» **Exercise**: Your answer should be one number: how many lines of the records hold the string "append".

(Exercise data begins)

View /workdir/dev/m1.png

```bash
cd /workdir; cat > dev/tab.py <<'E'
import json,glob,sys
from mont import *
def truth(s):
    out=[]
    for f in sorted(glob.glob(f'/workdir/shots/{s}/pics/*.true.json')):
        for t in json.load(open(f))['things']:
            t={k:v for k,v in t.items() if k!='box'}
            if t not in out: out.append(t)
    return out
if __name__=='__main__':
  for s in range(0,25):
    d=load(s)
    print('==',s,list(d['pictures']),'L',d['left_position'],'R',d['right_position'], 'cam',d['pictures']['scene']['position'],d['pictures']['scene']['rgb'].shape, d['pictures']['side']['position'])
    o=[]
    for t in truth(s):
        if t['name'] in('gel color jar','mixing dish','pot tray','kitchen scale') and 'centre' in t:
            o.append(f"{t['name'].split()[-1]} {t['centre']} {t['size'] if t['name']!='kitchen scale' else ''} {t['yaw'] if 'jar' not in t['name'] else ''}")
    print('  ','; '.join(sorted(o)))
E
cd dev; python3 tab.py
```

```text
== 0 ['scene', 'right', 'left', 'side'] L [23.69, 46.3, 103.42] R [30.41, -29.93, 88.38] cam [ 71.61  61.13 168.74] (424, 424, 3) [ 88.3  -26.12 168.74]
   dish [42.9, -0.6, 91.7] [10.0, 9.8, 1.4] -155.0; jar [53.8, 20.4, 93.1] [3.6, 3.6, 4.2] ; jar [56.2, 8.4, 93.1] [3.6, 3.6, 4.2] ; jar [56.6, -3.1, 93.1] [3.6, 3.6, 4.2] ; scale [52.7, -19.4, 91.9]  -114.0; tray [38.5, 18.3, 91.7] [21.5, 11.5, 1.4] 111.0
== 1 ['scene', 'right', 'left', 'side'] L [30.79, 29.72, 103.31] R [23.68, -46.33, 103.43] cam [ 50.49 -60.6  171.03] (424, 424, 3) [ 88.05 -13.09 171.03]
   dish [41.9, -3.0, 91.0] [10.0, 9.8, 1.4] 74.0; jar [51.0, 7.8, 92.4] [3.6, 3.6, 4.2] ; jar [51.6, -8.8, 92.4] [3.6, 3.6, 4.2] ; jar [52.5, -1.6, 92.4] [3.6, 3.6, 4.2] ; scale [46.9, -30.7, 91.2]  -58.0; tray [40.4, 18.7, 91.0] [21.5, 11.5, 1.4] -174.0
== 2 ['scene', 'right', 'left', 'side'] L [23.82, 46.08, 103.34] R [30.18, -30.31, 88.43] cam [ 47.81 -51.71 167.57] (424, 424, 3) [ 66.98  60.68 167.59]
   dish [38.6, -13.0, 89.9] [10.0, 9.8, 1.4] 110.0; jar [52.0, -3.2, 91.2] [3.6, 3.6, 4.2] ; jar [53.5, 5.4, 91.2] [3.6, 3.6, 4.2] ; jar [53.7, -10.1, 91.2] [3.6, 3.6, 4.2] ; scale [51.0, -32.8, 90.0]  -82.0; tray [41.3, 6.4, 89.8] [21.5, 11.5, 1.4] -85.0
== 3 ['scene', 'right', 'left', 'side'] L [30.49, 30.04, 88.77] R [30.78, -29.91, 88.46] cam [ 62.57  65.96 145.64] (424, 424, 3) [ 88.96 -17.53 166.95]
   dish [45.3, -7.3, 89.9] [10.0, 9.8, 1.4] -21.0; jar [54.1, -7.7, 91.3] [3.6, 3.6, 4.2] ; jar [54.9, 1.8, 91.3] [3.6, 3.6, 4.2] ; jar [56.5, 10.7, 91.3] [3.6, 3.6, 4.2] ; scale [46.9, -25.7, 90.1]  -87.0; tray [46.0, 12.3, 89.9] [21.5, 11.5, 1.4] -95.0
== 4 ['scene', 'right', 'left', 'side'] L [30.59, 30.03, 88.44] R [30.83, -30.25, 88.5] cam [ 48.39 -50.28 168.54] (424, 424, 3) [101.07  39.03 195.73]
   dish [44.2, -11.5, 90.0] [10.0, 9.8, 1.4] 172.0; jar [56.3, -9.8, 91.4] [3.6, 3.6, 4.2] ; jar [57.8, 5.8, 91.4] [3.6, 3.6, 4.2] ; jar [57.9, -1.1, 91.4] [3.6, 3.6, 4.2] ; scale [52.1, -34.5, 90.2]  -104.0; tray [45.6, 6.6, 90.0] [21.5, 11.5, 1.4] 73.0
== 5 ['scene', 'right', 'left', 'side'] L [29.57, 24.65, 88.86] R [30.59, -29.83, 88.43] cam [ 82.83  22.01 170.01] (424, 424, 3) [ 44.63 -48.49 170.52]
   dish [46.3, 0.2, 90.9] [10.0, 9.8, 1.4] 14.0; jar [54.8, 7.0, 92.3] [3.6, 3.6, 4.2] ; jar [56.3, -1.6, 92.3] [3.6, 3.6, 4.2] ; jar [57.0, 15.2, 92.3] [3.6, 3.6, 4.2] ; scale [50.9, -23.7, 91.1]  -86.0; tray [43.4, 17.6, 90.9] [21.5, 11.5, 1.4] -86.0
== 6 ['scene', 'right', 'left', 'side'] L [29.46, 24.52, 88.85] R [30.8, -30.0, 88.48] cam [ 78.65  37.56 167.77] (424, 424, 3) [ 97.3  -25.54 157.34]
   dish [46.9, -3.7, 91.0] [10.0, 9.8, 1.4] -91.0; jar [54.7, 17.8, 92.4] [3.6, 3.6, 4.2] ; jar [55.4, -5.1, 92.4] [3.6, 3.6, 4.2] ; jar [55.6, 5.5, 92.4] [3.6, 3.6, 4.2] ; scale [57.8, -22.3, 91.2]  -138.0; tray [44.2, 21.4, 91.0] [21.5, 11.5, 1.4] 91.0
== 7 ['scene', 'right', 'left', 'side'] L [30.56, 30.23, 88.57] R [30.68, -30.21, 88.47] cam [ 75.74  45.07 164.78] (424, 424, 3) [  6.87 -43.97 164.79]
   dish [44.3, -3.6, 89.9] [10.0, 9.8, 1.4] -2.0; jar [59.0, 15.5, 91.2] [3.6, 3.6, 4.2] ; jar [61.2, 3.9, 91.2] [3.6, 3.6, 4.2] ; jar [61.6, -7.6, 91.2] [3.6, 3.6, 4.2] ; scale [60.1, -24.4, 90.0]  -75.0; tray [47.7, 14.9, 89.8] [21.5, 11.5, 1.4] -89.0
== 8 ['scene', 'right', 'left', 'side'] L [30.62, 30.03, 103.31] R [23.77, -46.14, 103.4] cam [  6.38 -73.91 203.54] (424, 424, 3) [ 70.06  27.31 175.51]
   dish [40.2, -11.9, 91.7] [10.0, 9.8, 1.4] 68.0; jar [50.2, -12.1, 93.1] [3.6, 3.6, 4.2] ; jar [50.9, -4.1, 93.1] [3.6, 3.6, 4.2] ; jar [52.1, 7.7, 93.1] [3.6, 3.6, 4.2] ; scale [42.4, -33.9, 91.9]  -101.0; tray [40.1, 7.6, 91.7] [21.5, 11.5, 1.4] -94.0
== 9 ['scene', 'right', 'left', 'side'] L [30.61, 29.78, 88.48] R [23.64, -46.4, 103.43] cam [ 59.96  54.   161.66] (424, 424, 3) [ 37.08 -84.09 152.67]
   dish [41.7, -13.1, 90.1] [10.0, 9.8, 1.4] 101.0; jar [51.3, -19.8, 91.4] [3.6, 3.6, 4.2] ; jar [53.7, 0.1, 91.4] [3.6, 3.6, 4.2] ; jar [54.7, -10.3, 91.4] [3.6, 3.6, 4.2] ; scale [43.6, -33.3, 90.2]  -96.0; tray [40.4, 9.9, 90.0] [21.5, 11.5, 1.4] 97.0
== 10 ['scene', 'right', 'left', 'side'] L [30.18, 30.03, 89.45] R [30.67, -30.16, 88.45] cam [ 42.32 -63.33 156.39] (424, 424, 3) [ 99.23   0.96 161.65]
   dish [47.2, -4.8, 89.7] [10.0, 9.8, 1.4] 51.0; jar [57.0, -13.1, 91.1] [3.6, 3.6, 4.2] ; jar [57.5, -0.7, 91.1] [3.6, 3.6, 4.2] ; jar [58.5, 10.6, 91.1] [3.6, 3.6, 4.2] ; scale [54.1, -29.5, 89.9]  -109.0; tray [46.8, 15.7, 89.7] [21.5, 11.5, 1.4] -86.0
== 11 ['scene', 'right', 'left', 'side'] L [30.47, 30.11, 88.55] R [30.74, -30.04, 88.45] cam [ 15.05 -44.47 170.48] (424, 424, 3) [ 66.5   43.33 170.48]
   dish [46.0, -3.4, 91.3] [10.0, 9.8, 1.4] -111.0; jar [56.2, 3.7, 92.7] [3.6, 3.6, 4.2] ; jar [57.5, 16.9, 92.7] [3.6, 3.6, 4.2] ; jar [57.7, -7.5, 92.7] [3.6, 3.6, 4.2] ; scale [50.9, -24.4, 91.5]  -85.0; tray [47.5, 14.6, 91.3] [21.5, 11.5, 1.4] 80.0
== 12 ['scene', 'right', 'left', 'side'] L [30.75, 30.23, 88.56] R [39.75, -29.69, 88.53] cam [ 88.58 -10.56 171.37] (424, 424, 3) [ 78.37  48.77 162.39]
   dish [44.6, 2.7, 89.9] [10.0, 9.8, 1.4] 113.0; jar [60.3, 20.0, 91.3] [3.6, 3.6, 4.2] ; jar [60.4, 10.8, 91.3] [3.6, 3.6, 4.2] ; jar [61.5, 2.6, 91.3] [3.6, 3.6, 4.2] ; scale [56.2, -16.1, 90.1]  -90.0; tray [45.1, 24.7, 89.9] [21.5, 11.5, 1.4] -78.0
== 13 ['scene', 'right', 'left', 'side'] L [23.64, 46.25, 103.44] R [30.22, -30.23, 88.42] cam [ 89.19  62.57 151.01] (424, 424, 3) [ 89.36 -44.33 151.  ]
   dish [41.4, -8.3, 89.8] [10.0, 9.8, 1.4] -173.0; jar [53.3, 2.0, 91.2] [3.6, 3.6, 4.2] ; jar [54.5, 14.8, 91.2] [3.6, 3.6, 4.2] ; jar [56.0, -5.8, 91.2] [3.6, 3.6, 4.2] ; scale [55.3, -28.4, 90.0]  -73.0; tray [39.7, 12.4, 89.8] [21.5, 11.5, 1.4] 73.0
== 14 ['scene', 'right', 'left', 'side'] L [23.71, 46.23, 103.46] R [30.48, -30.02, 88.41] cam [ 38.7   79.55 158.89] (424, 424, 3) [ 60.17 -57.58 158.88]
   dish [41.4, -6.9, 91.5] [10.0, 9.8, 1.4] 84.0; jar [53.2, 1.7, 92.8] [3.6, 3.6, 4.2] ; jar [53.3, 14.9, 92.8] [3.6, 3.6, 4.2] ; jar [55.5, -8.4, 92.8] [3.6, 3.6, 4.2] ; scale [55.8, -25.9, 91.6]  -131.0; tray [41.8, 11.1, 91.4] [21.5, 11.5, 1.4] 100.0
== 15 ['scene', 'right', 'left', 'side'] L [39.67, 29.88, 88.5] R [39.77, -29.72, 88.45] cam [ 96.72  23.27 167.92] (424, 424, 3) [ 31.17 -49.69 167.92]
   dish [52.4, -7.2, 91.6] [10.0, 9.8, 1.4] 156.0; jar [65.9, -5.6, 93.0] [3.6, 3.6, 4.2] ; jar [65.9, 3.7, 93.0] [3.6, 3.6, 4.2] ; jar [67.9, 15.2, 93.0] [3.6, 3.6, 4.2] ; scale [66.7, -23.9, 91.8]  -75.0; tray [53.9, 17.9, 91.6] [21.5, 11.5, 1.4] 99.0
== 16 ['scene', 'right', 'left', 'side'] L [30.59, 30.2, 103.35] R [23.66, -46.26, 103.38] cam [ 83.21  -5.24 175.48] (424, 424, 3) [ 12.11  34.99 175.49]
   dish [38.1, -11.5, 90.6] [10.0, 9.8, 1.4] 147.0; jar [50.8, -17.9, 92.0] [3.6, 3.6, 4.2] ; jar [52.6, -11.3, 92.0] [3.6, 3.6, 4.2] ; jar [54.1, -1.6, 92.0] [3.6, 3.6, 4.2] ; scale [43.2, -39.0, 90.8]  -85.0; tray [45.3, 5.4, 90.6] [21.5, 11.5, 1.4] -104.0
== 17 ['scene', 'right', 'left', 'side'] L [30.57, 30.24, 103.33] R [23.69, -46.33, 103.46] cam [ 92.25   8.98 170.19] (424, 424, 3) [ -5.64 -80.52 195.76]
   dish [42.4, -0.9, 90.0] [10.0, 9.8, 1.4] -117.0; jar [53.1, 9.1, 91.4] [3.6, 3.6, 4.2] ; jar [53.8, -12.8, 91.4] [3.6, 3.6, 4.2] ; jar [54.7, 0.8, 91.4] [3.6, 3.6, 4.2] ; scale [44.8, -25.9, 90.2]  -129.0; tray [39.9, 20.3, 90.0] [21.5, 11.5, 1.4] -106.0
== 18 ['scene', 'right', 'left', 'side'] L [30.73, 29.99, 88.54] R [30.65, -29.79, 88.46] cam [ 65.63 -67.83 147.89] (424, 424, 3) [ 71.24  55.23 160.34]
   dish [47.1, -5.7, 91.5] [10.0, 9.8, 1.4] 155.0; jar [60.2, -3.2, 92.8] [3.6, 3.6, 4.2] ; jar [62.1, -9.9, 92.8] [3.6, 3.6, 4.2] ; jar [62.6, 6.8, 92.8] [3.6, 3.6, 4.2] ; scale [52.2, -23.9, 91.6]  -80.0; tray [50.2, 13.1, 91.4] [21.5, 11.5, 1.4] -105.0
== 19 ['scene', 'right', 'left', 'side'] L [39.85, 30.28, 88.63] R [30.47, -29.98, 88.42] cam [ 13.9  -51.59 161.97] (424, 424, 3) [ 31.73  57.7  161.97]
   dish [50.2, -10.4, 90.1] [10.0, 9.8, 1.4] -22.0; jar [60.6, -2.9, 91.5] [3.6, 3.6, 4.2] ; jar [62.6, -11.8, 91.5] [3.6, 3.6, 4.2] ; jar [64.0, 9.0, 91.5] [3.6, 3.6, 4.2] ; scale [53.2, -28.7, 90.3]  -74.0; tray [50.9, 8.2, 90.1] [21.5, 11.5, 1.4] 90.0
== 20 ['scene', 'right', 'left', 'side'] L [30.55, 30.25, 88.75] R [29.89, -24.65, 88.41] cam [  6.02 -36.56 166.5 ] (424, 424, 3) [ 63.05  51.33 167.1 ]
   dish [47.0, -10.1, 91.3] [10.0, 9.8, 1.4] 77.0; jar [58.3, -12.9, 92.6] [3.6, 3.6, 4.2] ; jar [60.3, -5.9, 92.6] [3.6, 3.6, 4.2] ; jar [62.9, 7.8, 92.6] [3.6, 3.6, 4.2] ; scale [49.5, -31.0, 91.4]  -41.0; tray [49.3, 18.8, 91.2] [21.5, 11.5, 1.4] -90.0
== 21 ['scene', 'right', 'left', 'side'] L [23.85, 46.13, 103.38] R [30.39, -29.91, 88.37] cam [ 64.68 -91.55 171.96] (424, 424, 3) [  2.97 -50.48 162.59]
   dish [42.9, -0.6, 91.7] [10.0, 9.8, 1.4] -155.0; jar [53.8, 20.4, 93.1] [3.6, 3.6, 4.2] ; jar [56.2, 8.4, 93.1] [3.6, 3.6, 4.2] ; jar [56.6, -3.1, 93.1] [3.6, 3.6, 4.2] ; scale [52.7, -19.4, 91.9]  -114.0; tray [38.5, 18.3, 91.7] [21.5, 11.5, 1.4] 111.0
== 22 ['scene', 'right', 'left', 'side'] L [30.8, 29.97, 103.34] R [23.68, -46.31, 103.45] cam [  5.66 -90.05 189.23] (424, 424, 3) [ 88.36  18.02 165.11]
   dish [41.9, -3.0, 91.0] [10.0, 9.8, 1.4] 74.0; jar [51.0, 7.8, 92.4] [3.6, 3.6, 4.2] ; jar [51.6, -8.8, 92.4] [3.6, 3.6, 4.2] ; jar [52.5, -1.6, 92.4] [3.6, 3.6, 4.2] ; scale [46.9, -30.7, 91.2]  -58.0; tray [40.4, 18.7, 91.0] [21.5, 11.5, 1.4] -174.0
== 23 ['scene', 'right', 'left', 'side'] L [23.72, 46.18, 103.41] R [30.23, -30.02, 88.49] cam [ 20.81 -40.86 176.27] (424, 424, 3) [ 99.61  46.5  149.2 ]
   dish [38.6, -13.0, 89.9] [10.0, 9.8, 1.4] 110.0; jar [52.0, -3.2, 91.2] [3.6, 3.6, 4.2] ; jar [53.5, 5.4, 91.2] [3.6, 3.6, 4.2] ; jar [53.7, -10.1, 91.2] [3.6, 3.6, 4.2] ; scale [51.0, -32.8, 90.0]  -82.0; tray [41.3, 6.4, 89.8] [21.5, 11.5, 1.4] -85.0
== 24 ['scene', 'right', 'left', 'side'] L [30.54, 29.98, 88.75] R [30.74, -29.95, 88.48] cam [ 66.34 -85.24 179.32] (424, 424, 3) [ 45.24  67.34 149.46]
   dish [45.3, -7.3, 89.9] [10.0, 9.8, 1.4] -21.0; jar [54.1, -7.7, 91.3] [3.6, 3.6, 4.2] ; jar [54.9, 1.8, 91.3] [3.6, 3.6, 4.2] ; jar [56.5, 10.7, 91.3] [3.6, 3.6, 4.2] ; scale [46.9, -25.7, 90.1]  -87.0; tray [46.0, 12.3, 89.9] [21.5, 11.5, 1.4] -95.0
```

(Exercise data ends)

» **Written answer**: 2